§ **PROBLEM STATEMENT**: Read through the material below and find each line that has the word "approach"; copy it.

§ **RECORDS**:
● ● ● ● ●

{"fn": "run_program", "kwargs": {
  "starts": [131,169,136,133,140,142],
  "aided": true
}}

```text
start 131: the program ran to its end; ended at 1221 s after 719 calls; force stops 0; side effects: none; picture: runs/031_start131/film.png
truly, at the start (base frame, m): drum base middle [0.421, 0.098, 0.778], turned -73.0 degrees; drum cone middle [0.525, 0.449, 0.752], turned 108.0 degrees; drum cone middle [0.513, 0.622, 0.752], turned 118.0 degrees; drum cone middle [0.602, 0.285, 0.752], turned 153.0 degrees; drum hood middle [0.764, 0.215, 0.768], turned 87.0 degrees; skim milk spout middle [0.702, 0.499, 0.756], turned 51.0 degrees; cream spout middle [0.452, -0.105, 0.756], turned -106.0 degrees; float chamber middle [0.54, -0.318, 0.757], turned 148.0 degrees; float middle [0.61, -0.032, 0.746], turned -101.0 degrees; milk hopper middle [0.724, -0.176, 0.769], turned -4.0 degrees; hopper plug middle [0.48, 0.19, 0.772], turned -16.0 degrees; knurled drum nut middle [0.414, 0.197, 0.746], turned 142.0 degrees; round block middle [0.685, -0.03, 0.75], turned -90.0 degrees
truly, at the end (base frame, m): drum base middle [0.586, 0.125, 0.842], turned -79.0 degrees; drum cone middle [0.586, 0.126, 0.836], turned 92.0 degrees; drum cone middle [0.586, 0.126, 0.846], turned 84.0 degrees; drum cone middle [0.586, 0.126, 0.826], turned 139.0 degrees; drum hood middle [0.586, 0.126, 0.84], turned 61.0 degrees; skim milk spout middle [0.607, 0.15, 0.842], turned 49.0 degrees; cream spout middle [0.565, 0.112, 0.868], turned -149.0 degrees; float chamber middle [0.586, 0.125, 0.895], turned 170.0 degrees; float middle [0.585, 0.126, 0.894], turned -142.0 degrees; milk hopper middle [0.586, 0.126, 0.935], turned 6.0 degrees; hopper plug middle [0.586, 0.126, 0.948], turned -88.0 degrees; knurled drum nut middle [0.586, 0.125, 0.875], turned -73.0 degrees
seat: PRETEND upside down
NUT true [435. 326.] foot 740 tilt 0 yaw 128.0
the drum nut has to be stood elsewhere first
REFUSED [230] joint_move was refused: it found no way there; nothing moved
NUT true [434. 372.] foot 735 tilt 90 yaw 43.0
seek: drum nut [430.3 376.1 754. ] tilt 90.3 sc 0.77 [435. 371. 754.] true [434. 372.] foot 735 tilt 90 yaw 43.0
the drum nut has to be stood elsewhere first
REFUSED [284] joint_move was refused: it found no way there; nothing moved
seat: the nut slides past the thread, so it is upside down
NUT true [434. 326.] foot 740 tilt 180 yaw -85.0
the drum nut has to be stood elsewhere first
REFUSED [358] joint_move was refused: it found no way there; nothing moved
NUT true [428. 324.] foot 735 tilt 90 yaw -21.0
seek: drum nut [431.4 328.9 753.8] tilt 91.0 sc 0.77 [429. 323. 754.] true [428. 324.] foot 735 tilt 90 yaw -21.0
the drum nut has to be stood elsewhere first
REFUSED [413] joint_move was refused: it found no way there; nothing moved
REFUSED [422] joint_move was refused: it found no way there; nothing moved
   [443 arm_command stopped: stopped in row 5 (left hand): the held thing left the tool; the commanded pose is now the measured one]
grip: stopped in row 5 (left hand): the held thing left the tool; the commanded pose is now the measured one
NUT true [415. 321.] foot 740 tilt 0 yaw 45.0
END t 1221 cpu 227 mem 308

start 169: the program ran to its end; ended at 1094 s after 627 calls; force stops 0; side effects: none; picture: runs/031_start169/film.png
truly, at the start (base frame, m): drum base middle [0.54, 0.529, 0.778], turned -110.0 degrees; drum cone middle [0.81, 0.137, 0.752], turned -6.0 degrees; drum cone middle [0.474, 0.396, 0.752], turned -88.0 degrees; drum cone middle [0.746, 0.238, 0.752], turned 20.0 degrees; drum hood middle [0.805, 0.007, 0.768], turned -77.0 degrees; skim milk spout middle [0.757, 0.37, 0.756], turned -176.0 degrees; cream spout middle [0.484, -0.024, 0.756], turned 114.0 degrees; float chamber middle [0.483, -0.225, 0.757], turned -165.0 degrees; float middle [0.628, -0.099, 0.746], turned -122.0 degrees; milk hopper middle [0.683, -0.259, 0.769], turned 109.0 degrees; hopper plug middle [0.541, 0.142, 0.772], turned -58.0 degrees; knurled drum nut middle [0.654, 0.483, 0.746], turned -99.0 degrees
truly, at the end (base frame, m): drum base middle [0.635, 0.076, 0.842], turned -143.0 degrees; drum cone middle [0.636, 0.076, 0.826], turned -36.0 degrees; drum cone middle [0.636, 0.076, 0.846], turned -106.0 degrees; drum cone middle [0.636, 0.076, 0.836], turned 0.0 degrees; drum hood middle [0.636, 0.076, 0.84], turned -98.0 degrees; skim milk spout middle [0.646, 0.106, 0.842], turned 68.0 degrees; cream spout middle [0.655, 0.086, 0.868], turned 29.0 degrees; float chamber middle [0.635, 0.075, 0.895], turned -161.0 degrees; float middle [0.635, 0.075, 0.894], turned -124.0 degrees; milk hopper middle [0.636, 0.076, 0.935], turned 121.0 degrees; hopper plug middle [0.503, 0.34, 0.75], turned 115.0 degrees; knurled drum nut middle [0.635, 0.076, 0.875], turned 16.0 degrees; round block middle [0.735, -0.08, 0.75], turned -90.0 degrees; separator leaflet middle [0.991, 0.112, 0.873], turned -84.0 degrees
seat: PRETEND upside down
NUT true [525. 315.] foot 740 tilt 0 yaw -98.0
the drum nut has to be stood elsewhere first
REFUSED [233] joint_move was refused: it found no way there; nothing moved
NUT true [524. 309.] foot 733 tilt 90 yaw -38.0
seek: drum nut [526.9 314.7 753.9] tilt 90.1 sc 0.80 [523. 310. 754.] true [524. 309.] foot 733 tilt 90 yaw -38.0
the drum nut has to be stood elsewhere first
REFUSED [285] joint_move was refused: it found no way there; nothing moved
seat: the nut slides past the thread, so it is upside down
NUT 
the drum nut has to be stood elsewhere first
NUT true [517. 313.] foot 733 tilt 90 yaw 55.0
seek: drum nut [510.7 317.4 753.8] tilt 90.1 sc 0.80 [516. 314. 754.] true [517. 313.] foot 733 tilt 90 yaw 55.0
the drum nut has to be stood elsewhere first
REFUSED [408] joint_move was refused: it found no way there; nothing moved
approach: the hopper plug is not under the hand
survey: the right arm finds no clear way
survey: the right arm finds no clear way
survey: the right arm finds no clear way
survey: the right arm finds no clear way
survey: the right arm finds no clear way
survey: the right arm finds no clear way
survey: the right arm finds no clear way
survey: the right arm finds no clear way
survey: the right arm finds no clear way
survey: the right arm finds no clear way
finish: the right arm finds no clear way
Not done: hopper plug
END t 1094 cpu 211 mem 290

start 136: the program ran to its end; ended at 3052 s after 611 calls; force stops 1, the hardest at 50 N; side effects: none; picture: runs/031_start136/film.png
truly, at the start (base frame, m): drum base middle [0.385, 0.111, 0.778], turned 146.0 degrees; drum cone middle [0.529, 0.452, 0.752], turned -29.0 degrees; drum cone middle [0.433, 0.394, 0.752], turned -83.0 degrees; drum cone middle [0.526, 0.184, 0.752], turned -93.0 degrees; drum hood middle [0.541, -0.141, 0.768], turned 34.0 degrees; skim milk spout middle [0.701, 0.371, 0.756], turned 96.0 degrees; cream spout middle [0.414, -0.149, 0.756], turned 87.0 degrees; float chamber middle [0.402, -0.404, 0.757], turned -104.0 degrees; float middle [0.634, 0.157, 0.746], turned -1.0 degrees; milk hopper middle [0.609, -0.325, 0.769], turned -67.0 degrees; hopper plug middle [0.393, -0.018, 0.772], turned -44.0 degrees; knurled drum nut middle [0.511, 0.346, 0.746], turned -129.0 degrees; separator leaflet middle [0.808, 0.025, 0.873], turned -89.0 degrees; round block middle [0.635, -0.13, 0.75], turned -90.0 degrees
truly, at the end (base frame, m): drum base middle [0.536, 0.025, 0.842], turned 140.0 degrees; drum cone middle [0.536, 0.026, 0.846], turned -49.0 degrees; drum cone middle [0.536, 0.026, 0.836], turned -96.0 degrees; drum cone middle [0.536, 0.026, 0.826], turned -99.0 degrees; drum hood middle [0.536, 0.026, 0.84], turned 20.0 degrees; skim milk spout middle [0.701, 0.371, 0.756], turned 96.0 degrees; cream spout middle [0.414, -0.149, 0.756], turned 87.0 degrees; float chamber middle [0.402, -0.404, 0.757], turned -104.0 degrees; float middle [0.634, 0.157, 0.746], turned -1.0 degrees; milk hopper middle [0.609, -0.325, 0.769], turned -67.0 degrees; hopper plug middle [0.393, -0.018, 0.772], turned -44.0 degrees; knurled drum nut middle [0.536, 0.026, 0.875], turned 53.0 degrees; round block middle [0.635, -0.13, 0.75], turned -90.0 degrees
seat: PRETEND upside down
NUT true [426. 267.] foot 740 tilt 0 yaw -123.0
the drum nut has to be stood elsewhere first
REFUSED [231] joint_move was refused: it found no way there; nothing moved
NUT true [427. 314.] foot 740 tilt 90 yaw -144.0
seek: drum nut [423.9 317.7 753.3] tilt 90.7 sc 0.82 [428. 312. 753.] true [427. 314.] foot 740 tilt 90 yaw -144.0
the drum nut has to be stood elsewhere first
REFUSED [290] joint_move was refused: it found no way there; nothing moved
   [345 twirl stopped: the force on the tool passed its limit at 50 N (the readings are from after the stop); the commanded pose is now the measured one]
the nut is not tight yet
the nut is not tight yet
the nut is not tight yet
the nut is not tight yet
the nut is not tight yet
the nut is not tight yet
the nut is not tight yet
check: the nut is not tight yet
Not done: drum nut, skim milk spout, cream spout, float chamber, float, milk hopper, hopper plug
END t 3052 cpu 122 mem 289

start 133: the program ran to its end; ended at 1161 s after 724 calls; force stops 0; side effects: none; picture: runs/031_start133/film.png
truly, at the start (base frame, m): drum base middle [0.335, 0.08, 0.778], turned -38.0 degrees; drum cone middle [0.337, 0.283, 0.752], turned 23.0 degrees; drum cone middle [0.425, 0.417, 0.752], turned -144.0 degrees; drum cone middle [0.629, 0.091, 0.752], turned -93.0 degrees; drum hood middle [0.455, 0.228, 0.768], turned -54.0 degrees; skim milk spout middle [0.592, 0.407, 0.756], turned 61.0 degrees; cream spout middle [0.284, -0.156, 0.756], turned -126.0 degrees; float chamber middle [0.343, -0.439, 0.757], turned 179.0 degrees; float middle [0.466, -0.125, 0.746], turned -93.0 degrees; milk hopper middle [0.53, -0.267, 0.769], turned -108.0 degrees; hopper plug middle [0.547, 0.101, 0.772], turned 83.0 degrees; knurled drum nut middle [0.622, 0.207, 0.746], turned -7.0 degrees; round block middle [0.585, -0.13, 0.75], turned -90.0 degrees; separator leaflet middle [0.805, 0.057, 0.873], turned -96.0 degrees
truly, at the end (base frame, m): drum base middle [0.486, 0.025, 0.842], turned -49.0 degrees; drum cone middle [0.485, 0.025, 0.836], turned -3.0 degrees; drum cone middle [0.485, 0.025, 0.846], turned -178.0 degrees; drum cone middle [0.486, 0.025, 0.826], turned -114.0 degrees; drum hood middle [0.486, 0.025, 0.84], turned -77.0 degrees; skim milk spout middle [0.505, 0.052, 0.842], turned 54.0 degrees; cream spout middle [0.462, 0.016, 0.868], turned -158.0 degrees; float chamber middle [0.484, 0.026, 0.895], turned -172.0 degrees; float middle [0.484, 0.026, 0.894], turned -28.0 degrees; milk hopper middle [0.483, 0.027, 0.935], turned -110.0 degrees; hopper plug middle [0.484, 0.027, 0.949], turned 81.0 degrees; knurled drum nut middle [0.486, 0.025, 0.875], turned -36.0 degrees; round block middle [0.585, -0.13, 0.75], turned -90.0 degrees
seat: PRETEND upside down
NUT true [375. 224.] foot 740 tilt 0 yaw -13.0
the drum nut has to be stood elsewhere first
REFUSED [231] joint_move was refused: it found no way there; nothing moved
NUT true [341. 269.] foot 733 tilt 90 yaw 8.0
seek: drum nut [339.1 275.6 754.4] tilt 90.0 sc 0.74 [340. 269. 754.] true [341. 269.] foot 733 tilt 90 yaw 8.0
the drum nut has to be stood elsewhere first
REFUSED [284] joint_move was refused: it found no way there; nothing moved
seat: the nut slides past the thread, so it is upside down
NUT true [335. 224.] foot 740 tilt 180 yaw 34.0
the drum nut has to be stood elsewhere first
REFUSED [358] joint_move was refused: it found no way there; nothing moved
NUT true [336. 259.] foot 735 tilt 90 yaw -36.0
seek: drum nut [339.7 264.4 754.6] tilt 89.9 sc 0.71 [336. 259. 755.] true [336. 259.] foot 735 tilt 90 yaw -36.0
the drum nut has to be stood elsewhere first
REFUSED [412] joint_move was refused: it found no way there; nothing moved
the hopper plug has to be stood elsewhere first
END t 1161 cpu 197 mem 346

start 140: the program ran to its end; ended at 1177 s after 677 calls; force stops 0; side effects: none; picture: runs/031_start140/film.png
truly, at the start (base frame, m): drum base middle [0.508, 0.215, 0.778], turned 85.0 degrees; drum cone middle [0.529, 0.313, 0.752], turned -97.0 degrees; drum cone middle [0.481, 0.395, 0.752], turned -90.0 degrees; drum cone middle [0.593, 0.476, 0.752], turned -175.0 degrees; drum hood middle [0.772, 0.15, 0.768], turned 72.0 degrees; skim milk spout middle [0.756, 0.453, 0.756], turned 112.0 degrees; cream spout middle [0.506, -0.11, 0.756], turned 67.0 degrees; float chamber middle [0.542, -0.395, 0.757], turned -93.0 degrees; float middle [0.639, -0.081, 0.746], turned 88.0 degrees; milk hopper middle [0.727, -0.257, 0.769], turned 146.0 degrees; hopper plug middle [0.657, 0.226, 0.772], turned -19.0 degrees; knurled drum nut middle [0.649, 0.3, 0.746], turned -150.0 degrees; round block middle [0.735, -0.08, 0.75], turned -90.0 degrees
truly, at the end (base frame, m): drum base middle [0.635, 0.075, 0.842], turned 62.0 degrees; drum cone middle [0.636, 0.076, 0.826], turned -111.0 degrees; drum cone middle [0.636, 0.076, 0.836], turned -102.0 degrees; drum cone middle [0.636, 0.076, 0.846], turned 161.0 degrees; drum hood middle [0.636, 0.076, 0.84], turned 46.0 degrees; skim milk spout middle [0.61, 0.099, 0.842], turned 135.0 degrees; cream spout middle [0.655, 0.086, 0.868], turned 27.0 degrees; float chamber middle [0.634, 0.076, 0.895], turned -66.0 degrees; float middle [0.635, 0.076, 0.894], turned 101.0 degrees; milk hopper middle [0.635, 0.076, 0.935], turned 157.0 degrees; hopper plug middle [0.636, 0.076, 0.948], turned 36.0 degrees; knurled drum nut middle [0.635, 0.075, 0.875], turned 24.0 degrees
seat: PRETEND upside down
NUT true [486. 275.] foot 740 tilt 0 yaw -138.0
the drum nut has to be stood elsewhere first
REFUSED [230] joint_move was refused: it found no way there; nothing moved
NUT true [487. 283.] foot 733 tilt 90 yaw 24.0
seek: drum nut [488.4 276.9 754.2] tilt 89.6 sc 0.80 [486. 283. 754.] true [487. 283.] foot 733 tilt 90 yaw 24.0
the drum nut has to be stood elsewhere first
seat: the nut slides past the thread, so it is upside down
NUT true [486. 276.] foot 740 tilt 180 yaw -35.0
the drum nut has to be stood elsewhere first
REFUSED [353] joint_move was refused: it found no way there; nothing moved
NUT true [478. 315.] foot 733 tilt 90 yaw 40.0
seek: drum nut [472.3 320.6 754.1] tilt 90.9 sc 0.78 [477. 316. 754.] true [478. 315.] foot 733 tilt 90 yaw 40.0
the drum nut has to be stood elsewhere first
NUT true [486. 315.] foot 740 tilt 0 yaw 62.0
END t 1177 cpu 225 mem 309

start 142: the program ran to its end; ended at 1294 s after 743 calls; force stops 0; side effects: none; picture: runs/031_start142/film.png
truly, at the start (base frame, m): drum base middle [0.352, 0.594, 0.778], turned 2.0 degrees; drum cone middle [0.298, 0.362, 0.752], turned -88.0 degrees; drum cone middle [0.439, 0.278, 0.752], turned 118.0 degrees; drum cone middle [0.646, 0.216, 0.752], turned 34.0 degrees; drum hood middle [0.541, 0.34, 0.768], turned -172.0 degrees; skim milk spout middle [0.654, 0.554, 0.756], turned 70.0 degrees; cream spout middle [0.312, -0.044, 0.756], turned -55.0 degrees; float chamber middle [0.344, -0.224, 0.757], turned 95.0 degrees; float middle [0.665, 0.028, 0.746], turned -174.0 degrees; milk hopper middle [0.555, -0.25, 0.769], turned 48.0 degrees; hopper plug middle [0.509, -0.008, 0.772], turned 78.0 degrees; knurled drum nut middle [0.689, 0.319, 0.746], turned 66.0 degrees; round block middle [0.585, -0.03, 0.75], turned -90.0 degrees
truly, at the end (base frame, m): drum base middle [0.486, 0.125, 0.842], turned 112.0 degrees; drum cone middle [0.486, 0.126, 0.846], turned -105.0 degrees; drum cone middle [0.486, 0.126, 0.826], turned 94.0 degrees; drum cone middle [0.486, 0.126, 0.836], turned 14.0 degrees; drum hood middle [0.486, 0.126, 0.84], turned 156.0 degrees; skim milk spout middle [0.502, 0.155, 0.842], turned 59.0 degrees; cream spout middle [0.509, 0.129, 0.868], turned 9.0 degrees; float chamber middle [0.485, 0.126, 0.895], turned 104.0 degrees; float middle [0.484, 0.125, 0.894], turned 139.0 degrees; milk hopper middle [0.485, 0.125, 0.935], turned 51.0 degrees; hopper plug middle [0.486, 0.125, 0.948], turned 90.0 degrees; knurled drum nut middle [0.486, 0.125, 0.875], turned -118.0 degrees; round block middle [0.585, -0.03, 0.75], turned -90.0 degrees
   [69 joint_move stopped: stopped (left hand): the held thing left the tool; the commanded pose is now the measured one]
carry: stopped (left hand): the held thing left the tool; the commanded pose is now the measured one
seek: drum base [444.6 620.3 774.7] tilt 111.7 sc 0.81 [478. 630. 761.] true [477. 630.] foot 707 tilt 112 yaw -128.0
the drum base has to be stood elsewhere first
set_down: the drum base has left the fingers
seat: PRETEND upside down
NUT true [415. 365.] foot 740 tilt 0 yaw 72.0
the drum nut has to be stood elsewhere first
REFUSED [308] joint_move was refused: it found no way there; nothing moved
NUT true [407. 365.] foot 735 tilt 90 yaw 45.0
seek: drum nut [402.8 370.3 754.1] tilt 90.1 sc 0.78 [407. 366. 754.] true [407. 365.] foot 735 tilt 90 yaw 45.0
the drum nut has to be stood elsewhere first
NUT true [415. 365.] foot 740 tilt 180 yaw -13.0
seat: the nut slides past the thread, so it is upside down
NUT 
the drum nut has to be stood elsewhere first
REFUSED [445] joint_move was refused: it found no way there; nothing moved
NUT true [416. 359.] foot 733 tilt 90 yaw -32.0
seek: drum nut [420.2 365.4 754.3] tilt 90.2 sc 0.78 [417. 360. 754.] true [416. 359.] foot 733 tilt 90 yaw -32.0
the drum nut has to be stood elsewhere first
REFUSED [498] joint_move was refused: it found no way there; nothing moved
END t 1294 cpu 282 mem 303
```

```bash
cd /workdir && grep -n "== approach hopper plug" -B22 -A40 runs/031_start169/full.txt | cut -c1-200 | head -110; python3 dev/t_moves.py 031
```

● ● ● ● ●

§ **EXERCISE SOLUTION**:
approach: the hopper plug is not under the hand
cd /workdir && grep -n "== approach hopper plug" -B22 -A40 runs/031_start169/full.txt | cut -c1-200 | head -110; python3 dev/t_moves.py 031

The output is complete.